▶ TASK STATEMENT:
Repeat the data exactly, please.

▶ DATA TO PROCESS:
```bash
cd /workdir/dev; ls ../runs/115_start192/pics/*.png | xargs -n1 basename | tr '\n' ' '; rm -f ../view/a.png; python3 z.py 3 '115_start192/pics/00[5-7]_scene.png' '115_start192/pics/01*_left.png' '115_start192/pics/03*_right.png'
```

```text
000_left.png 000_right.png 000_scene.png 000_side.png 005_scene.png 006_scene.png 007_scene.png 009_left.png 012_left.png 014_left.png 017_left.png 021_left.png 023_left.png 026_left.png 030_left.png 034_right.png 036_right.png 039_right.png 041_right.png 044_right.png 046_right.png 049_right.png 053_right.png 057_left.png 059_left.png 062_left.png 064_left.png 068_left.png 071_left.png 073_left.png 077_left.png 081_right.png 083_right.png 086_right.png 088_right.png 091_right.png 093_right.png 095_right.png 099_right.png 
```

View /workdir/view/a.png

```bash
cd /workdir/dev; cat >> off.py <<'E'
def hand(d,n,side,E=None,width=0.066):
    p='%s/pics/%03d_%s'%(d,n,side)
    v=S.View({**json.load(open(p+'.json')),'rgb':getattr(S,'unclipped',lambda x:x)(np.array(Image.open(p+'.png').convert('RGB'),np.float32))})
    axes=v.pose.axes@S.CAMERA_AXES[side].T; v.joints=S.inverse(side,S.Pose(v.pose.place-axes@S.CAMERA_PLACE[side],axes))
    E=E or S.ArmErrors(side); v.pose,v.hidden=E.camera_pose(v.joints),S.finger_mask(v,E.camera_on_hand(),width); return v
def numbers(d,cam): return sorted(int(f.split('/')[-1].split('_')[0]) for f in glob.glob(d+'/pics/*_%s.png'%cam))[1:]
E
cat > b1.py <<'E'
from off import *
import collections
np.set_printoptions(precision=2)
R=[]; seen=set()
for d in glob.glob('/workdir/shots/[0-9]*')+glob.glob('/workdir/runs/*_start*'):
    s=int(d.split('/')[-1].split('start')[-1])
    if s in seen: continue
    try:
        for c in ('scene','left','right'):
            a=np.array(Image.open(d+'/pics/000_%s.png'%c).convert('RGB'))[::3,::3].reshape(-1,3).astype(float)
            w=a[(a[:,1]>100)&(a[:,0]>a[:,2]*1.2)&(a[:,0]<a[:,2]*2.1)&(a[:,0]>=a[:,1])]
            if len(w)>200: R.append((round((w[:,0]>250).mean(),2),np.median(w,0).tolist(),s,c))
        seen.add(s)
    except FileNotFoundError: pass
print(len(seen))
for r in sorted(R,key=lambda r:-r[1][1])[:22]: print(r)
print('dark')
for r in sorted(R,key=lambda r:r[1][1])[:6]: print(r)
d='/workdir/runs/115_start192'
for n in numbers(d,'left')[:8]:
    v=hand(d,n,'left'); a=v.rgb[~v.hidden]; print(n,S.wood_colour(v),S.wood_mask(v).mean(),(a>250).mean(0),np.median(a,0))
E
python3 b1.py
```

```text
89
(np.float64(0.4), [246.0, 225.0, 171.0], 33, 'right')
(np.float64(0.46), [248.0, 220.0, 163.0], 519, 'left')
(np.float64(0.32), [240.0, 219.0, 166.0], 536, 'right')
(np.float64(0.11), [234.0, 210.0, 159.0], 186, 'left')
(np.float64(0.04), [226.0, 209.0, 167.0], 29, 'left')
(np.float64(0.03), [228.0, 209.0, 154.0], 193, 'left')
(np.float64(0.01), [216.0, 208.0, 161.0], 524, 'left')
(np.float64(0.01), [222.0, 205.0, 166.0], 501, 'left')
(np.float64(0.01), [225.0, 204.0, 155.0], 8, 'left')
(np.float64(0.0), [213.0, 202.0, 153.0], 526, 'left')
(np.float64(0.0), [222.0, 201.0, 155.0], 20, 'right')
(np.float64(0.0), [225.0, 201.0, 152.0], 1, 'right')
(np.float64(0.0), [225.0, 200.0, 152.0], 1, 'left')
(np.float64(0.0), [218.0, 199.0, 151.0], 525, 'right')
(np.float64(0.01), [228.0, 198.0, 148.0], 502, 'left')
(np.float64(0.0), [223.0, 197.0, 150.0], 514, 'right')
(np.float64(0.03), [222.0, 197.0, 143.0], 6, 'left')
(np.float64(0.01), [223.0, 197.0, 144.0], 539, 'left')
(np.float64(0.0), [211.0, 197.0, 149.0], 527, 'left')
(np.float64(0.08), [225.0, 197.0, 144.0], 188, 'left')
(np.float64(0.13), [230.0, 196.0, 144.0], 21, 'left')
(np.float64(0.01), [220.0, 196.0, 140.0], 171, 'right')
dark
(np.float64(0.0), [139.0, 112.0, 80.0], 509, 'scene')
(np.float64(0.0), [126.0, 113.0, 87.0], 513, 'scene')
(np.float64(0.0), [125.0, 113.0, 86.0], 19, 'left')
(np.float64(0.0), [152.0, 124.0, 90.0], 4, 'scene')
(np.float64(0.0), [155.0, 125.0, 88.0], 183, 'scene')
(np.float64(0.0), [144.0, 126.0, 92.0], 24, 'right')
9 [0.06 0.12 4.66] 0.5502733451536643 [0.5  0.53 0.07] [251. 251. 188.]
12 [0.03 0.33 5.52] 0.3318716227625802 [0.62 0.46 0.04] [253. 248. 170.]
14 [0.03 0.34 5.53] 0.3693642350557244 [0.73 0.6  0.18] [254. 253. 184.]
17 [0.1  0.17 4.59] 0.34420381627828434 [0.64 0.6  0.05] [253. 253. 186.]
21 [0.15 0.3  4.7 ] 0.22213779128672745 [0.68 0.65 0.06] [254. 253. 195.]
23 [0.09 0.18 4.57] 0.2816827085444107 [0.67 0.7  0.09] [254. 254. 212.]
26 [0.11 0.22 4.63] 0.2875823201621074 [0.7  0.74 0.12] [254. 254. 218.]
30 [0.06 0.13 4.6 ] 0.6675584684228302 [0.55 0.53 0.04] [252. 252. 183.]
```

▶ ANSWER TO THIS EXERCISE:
```bash
cd /workdir/dev; ls ../runs/115_start192/pics/*.png | xargs -n1 basename | tr '\n' ' '; rm -f ../view/a.png; python3 z.py 3 '115_start192/pics/00[5-7]_scene.png' '115_start192/pics/01*_left.png' '115_start192/pics/03*_right.png'
```

```text
000_left.png 000_right.png 000_scene.png 000_side.png 005_scene.png 006_scene.png 007_scene.png 009_left.png 012_left.png 014_left.png 017_left.png 021_left.png 023_left.png 026_left.png 030_left.png 034_right.png 036_right.png 039_right.png 041_right.png 044_right.png 046_right.png 049_right.png 053_right.png 057_left.png 059_left.png 062_left.png 064_left.png 068_left.png 071_left.png 073_left.png 077_left.png 081_right.png 083_right.png 086_right.png 088_right.png 091_right.png 093_right.png 095_right.png 099_right.png 
```

View /workdir/view/a.png

```bash
cd /workdir/dev; cat >> off.py <<'E'
def hand(d,n,side,E=None,width=0.066):
    p='%s/pics/%03d_%s'%(d,n,side)
    v=S.View({**json.load(open(p+'.json')),'rgb':getattr(S,'unclipped',lambda x:x)(np.array(Image.open(p+'.png').convert('RGB'),np.float32))})
    axes=v.pose.axes@S.CAMERA_AXES[side].T; v.joints=S.inverse(side,S.Pose(v.pose.place-axes@S.CAMERA_PLACE[side],axes))
    E=E or S.ArmErrors(side); v.pose,v.hidden=E.camera_pose(v.joints),S.finger_mask(v,E.camera_on_hand(),width); return v
def numbers(d,cam): return sorted(int(f.split('/')[-1].split('_')[0]) for f in glob.glob(d+'/pics/*_%s.png'%cam))[1:]
E
cat > b1.py <<'E'
from off import *
import collections
np.set_printoptions(precision=2)
R=[]; seen=set()
for d in glob.glob('/workdir/shots/[0-9]*')+glob.glob('/workdir/runs/*_start*'):
    s=int(d.split('/')[-1].split('start')[-1])
    if s in seen: continue
    try:
        for c in ('scene','left','right'):
            a=np.array(Image.open(d+'/pics/000_%s.png'%c).convert('RGB'))[::3,::3].reshape(-1,3).astype(float)
            w=a[(a[:,1]>100)&(a[:,0]>a[:,2]*1.2)&(a[:,0]<a[:,2]*2.1)&(a[:,0]>=a[:,1])]
            if len(w)>200: R.append((round((w[:,0]>250).mean(),2),np.median(w,0).tolist(),s,c))
        seen.add(s)
    except FileNotFoundError: pass
print(len(seen))
for r in sorted(R,key=lambda r:-r[1][1])[:22]: print(r)
print('dark')
for r in sorted(R,key=lambda r:r[1][1])[:6]: print(r)
d='/workdir/runs/115_start192'
for n in numbers(d,'left')[:8]:
    v=hand(d,n,'left'); a=v.rgb[~v.hidden]; print(n,S.wood_colour(v),S.wood_mask(v).mean(),(a>250).mean(0),np.median(a,0))
E
python3 b1.py
```

```text
89
(np.float64(0.4), [246.0, 225.0, 171.0], 33, 'right')
(np.float64(0.46), [248.0, 220.0, 163.0], 519, 'left')
(np.float64(0.32), [240.0, 219.0, 166.0], 536, 'right')
(np.float64(0.11), [234.0, 210.0, 159.0], 186, 'left')
(np.float64(0.04), [226.0, 209.0, 167.0], 29, 'left')
(np.float64(0.03), [228.0, 209.0, 154.0], 193, 'left')
(np.float64(0.01), [216.0, 208.0, 161.0], 524, 'left')
(np.float64(0.01), [222.0, 205.0, 166.0], 501, 'left')
(np.float64(0.01), [225.0, 204.0, 155.0], 8, 'left')
(np.float64(0.0), [213.0, 202.0, 153.0], 526, 'left')
(np.float64(0.0), [222.0, 201.0, 155.0], 20, 'right')
(np.float64(0.0), [225.0, 201.0, 152.0], 1, 'right')
(np.float64(0.0), [225.0, 200.0, 152.0], 1, 'left')
(np.float64(0.0), [218.0, 199.0, 151.0], 525, 'right')
(np.float64(0.01), [228.0, 198.0, 148.0], 502, 'left')
(np.float64(0.0), [223.0, 197.0, 150.0], 514, 'right')
(np.float64(0.03), [222.0, 197.0, 143.0], 6, 'left')
(np.float64(0.01), [223.0, 197.0, 144.0], 539, 'left')
(np.float64(0.0), [211.0, 197.0, 149.0], 527, 'left')
(np.float64(0.08), [225.0, 197.0, 144.0], 188, 'left')
(np.float64(0.13), [230.0, 196.0, 144.0], 21, 'left')
(np.float64(0.01), [220.0, 196.0, 140.0], 171, 'right')
dark
(np.float64(0.0), [139.0, 112.0, 80.0], 509, 'scene')
(np.float64(0.0), [126.0, 113.0, 87.0], 513, 'scene')
(np.float64(0.0), [125.0, 113.0, 86.0], 19, 'left')
(np.float64(0.0), [152.0, 124.0, 90.0], 4, 'scene')
(np.float64(0.0), [155.0, 125.0, 88.0], 183, 'scene')
(np.float64(0.0), [144.0, 126.0, 92.0], 24, 'right')
9 [0.06 0.12 4.66] 0.5502733451536643 [0.5  0.53 0.07] [251. 251. 188.]
12 [0.03 0.33 5.52] 0.3318716227625802 [0.62 0.46 0.04] [253. 248. 170.]
14 [0.03 0.34 5.53] 0.3693642350557244 [0.73 0.6  0.18] [254. 253. 184.]
17 [0.1  0.17 4.59] 0.34420381627828434 [0.64 0.6  0.05] [253. 253. 186.]
21 [0.15 0.3  4.7 ] 0.22213779128672745 [0.68 0.65 0.06] [254. 253. 195.]
23 [0.09 0.18 4.57] 0.2816827085444107 [0.67 0.7  0.09] [254. 254. 212.]
26 [0.11 0.22 4.63] 0.2875823201621074 [0.7  0.74 0.12] [254. 254. 218.]
30 [0.06 0.13 4.6 ] 0.6675584684228302 [0.55 0.53 0.04] [252. 252. 183.]
```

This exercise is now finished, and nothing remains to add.